Ultimately, anyone who tries to comment upon Tartarian society or says that they have figured out the direct system of governance that they use is the worst kind of cretin: a confident one. The simple fact of the matter is that the we do not know how their society is organised because we have ventured into their cities. To pretend that we can work figure out the specificities of laws and such simply from looking at their Legions is an exercise in vanity. Is there any nation on Arda right now where its civilian society is a perfect of its military?
That concession to being out of our depth has to be made before we discuss Tartarus. Everything that shall be written has to be understood that it is mere our observations of how their military acts. And in that, we do not even know if it is their real military or if their Empire is so vast that they have merely sent one section of their forces upon us.

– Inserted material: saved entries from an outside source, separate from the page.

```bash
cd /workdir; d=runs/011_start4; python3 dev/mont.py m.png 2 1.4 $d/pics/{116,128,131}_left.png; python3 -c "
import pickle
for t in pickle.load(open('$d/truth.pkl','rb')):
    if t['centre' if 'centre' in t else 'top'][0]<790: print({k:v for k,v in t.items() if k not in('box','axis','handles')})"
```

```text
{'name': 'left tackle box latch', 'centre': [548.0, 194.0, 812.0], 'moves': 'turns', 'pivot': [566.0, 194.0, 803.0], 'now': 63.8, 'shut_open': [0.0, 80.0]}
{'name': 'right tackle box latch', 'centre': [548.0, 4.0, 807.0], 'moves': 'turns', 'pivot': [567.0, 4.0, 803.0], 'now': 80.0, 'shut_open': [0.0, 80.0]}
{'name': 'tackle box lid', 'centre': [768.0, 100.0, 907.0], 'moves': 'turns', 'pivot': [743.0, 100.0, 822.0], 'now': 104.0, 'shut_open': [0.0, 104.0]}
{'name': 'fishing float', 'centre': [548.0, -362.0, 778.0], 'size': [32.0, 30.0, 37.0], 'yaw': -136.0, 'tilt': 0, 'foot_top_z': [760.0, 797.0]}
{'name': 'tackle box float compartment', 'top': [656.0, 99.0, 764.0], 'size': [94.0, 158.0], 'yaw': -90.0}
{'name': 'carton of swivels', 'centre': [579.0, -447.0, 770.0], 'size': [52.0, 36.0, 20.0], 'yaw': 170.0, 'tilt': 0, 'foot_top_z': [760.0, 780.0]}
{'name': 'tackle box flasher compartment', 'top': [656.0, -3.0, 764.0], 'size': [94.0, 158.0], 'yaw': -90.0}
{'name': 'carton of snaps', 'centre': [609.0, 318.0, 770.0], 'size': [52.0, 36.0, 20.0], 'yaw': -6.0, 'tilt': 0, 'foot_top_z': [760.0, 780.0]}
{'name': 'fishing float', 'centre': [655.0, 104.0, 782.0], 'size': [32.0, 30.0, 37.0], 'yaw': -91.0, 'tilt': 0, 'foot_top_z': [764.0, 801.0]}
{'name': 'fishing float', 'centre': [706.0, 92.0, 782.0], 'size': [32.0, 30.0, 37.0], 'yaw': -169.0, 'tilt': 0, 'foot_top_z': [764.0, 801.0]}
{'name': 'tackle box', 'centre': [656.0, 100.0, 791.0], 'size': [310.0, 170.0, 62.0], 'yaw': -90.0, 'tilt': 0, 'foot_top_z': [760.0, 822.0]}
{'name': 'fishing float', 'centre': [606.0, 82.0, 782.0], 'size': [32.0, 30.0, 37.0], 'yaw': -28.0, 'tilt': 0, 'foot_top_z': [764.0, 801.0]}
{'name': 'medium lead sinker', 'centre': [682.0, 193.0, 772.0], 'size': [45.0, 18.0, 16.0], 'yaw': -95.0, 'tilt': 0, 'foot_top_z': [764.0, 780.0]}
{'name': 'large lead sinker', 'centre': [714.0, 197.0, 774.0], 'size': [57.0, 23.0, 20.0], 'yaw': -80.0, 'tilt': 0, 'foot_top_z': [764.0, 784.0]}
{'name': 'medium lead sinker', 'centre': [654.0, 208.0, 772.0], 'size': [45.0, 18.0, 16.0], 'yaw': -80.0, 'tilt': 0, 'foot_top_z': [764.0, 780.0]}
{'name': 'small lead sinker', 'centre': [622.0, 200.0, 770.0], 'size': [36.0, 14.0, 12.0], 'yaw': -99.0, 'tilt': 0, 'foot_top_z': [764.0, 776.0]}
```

What we do know is that they have equivalent to Divines in the form of Princes of Tartarus. There are many who once thought that Tartarus engaging with Ardan armies would simply result in either a clean sweep for us thanks to the overwhelming power of Divines, or that no matter what we did, we would eventually be overwhelmed by their endless flood of bodies. That is not true. In fact, the Princes are more varied than Divines. Some are hiveminds that exist split across thousands of bodies, others are individuals so superpowered that they can overwhelm even major Divines. The simple fact of the matter is that strength and military capability is not a zero-sum game. Just because they are numerous does not mean that they will be weak. Just because they are strong does not mean that they will be few. That is how children think, the winning army excels in every quality and quantity is a quality all in itself.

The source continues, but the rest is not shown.